2020 haben wir zu Beginn des Lockdowns gemeinsam eine Gutscheinplattform für kleine lokale Läden in München gegründet, um ihnen einen Umsatzstrom zu ermöglichen, während sie die Läden schließen mussten. Das lief auch alles super, aber wir haben schnell gemerkt, dass das kein Thema ist, an dem wir die nächsten 10 Jahre arbeiten möchten. Daher haben wir das an Regional Hero abgegeben, die ein sehr ähnliches Konzept in Berlin aufgebaut hatten und das Thema noch immer weiterführen.

Danach haben wir uns zusammengesetzt und angefangen, zu überlegen, welches Problem da draußen dringend eine Lösung braucht. Wir waren schnell überzeugt, dass der große Datenbedarf für KI-Entwicklung und die hohe Relevanz von Datenschutz, eine wachsende Herausforderung darstellen. Wir haben einige Lösungen für unterschiedliche Industrien getestet und eine hat überlebt: Synthetische Daten für Radiologie-KI.

Munich Startup: Was waren bisher Eure größten Herausforderungen? 

Kathrin Khadra: Natürlich ist die Entwicklung der Technologie sehr komplex. Synthetische Daten in einer Qualität zu generieren, dass sie in einem medizinischen Kontext verwendet werden können, birgt sehr viele Schwierigkeiten.

Diese Technologie, dann aber noch in einen sehr risikoaversen Markt einzuführen, ist mindestens genauso schwierig. Wir mussten sehr viel Arbeit investieren, um das Vertrauen potentieller Kunden zu gewinnen.

Munich Startup: Wo möchtet Ihr in einem Jahr stehen, wo in fünf Jahren?

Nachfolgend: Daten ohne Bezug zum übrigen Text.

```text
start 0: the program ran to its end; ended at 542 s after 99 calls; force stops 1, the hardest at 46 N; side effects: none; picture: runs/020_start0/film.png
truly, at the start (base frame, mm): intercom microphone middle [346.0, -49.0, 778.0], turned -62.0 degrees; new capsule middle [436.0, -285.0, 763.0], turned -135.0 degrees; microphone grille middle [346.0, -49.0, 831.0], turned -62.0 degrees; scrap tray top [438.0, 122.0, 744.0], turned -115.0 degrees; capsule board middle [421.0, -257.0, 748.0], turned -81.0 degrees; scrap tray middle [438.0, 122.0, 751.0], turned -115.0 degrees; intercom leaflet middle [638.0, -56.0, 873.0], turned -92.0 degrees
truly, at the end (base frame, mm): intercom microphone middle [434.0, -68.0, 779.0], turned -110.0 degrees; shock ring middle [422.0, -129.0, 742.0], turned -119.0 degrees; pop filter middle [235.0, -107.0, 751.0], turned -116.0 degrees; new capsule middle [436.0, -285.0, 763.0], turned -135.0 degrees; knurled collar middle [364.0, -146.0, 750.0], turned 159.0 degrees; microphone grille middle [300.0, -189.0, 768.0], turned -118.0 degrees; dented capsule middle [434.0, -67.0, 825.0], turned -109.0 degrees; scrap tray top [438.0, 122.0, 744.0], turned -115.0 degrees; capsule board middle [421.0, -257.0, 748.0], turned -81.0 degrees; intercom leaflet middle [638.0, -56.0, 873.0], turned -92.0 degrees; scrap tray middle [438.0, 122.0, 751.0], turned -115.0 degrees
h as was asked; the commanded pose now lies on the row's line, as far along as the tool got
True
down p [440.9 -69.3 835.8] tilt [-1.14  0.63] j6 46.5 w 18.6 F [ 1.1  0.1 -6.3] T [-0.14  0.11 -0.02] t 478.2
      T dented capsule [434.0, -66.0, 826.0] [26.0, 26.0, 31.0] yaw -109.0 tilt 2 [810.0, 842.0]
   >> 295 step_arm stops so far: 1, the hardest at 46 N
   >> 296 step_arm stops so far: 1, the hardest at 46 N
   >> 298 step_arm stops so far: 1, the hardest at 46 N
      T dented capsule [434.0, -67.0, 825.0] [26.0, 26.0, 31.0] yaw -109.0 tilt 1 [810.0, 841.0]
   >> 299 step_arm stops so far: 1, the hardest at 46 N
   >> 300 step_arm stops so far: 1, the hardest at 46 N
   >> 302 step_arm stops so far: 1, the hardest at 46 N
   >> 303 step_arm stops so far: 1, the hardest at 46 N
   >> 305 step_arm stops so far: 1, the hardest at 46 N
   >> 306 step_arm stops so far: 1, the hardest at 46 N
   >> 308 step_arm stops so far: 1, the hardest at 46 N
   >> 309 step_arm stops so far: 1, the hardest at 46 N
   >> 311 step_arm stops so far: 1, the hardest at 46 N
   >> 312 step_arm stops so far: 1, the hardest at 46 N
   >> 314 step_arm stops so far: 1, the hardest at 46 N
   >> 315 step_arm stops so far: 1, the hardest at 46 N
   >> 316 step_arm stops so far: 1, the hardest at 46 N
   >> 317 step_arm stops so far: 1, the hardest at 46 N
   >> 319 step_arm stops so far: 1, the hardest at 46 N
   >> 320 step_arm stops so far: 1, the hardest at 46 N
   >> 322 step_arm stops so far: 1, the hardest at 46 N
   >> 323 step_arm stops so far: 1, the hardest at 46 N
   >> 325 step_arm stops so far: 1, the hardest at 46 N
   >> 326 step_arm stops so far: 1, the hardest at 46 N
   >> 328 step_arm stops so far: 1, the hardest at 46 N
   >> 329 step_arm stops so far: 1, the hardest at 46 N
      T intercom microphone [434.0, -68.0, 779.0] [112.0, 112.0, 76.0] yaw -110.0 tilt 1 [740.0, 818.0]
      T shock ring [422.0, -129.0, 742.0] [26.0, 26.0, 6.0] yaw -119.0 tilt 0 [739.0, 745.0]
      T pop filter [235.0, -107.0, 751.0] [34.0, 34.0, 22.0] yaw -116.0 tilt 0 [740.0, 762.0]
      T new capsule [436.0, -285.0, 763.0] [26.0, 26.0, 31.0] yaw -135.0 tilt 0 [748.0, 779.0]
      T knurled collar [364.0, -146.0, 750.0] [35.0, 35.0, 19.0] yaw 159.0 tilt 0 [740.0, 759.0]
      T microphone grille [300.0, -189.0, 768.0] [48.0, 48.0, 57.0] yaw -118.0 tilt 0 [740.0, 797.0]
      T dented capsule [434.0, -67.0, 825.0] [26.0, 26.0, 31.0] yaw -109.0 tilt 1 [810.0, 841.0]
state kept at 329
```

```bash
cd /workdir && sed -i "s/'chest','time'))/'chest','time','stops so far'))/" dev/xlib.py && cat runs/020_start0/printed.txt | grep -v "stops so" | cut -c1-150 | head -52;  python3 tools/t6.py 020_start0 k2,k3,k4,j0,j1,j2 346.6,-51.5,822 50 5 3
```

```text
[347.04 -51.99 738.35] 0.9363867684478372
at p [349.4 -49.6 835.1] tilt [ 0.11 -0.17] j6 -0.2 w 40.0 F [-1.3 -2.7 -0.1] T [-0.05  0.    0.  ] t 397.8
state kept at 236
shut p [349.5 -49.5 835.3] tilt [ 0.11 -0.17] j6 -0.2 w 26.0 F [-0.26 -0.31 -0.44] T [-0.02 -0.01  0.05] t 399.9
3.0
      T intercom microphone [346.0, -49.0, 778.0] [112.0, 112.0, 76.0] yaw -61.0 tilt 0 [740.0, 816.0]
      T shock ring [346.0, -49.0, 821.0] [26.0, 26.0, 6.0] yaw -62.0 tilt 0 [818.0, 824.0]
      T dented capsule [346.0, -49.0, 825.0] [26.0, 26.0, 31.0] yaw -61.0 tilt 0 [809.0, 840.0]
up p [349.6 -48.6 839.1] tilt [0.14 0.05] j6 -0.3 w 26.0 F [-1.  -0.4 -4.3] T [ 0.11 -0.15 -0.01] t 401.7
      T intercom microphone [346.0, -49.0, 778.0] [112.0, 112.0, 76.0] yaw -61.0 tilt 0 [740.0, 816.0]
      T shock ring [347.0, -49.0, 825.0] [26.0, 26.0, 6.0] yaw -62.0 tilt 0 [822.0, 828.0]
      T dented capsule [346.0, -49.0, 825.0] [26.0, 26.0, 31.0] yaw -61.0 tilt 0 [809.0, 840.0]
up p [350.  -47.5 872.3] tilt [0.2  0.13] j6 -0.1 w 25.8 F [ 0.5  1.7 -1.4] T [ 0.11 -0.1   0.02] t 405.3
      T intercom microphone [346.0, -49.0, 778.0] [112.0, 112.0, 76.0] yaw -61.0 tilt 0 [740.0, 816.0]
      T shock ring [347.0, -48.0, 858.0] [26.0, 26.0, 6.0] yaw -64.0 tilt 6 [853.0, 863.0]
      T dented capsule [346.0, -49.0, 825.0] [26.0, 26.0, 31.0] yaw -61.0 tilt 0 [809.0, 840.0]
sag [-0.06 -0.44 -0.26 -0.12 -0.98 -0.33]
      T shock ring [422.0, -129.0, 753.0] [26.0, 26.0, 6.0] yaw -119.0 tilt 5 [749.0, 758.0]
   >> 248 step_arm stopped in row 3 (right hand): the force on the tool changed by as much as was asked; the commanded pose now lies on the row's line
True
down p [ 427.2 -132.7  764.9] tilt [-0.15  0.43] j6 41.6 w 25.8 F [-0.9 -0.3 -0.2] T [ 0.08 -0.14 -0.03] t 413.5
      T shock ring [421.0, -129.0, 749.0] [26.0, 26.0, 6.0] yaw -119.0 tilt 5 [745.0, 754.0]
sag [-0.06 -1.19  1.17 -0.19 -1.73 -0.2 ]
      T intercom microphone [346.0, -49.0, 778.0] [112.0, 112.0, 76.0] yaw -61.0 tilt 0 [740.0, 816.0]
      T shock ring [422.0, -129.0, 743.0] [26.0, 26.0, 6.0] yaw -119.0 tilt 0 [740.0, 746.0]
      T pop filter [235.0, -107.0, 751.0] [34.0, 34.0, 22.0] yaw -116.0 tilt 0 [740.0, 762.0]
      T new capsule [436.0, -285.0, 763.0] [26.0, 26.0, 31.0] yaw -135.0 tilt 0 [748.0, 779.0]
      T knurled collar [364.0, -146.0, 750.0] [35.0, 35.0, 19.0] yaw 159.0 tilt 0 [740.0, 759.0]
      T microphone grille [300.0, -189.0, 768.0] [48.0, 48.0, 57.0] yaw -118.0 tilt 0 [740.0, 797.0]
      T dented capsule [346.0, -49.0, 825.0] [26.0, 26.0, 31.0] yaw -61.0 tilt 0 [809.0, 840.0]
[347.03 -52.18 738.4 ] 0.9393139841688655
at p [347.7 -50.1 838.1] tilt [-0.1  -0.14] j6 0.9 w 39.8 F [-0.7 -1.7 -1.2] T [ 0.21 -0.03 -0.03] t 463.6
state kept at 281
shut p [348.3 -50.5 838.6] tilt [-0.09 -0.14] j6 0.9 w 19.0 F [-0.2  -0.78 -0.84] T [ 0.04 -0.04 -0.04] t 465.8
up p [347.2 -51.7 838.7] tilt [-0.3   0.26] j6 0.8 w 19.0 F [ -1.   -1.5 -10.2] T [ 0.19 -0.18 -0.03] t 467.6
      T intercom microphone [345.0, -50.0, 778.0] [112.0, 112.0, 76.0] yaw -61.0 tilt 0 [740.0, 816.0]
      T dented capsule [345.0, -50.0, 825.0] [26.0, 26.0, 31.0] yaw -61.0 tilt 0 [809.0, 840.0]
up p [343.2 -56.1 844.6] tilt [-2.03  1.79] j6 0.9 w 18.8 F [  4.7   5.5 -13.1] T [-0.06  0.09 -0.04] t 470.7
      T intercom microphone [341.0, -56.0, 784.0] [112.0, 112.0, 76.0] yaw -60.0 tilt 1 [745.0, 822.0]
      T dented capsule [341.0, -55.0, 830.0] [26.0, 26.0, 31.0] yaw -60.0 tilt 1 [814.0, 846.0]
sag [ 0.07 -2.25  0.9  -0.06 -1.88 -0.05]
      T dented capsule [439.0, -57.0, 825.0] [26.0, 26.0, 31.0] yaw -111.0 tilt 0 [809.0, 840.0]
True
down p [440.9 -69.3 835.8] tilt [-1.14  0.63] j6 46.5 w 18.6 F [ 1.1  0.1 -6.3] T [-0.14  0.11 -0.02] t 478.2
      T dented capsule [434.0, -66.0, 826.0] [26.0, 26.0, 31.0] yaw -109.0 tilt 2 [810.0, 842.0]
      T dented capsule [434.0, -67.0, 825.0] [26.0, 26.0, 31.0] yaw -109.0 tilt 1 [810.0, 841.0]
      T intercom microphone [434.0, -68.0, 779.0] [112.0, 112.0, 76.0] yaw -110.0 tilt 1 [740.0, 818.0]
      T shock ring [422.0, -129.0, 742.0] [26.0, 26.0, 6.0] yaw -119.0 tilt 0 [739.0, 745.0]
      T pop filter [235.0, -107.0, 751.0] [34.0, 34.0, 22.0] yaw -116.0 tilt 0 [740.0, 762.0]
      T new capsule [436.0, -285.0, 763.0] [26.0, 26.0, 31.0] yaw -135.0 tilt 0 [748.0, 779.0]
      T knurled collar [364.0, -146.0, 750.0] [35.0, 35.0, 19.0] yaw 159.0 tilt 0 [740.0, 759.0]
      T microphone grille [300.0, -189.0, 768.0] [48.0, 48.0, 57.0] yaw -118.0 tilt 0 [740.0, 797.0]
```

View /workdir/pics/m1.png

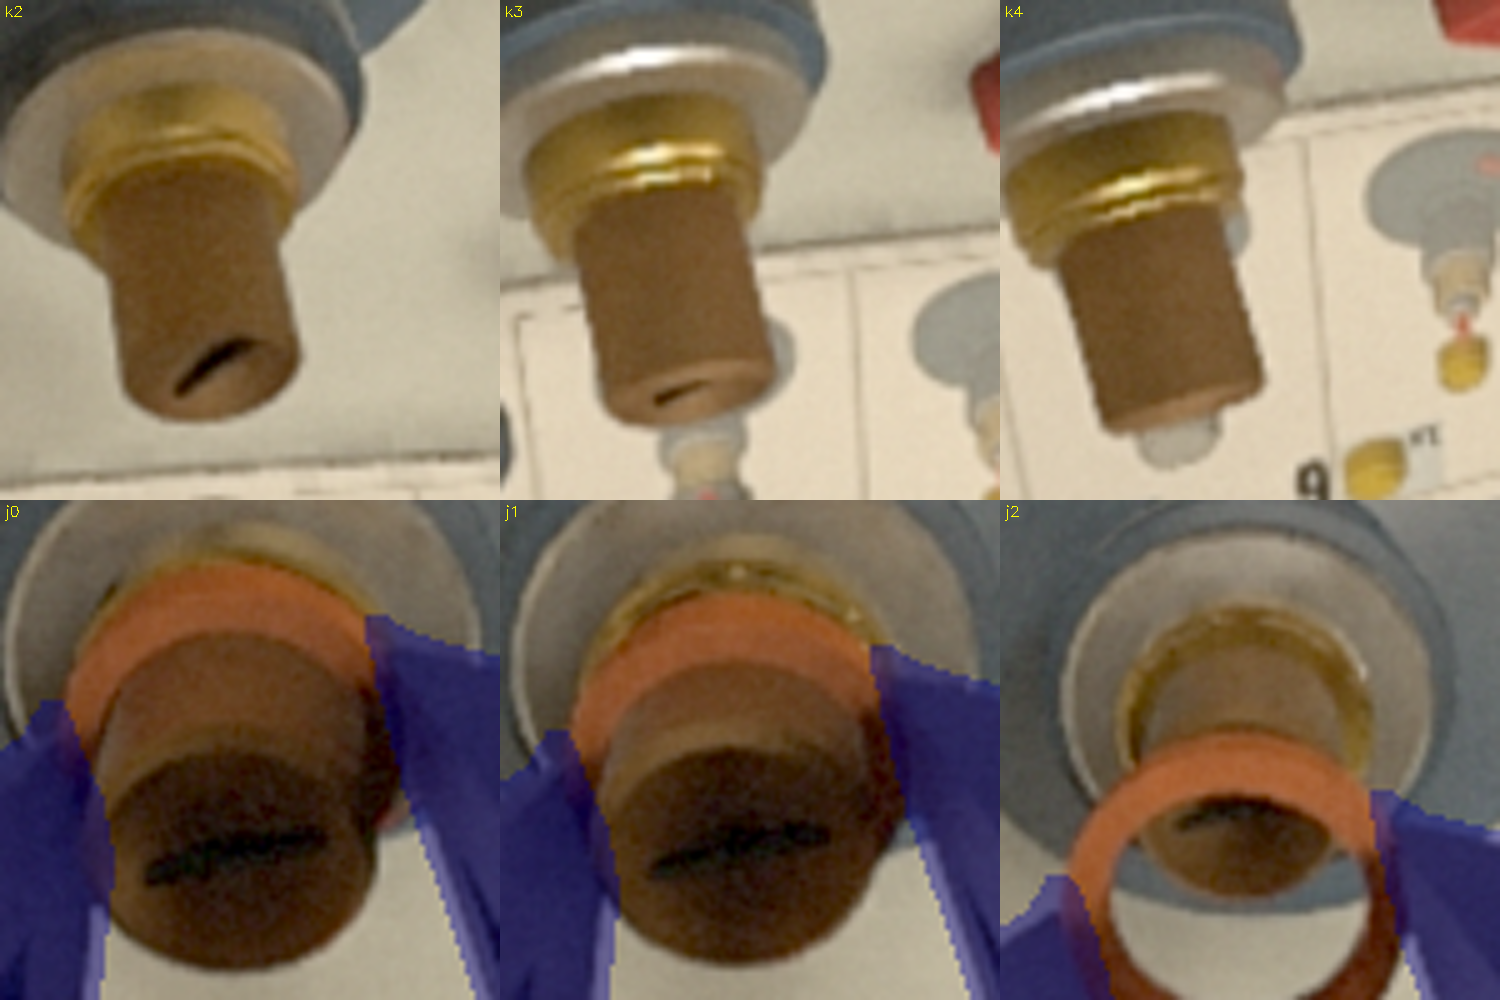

Kathrin Khadra: Bis nächstes Jahr wollen wir das erste Produkt für Lungen-CTs mit Tumorindikationen nach den ersten Piloten auf den Markt bringen. Danach werden wir unsere generativen Modelle weiter ausbauen. Das bedeutet, neue Körperteile wie den Kopf und Abdomen hinzuzufügen sowie weitere Bildmodalitäten wie MRT.

In etwa fünf Jahren können unsere Lösungen dann Daten für ein sehr breites Spektrum an Anwendungsfällen in der klinischen KI aber auch in der Pharmaindustrie adressieren.

„Treibende Kraft im Hintergrund“

Munich Startup: Wie habt Ihr den Startup-Standort München bisher erlebt? 

Kathrin Khadra: Jonas und ich sind quasi seit Stunde Null Teil des UnternehmerTUM-Ökosystems. Wir haben angefangen mit dem Manage and More Stipendium, unsere Idee im Xplore-Programm geschärft und jetzt vor kurzem mit Unterstützung von Xpreneurs unsere Finanzierungsrunde gemacht.

Außerdem haben wir durchgehend Unterstützung von den TUM Venture Labs. Antoine Leboyer, unser Mentor, hat zum Beispiel den entscheidenden Kontakt zu unserem ersten Investor gegeben.

Das Umfeld an befreundeten Gründern, die alle vor ähnlichen Herausforderungen stehen, ist unfassbar wertvoll und hilft uns immer wieder, wenn wir schwierige Entscheidungen treffen müssen.

Munich Startup: Hidden Champion oder Shooting Star? 

Kathrin Khadra: Wir wollen in erster Linie ein ernsthaftes und großes Problem lösen, sichere medizinische KI für jeden Patienten und jede Patientin. Wenn das erfordert, im Rampenlicht Aufmerksamkeit dafür zu schaffen, dann machen wir gerne den Shooting Star, ansonsten sind wir einfach die treibende Kraft im Hintergrund.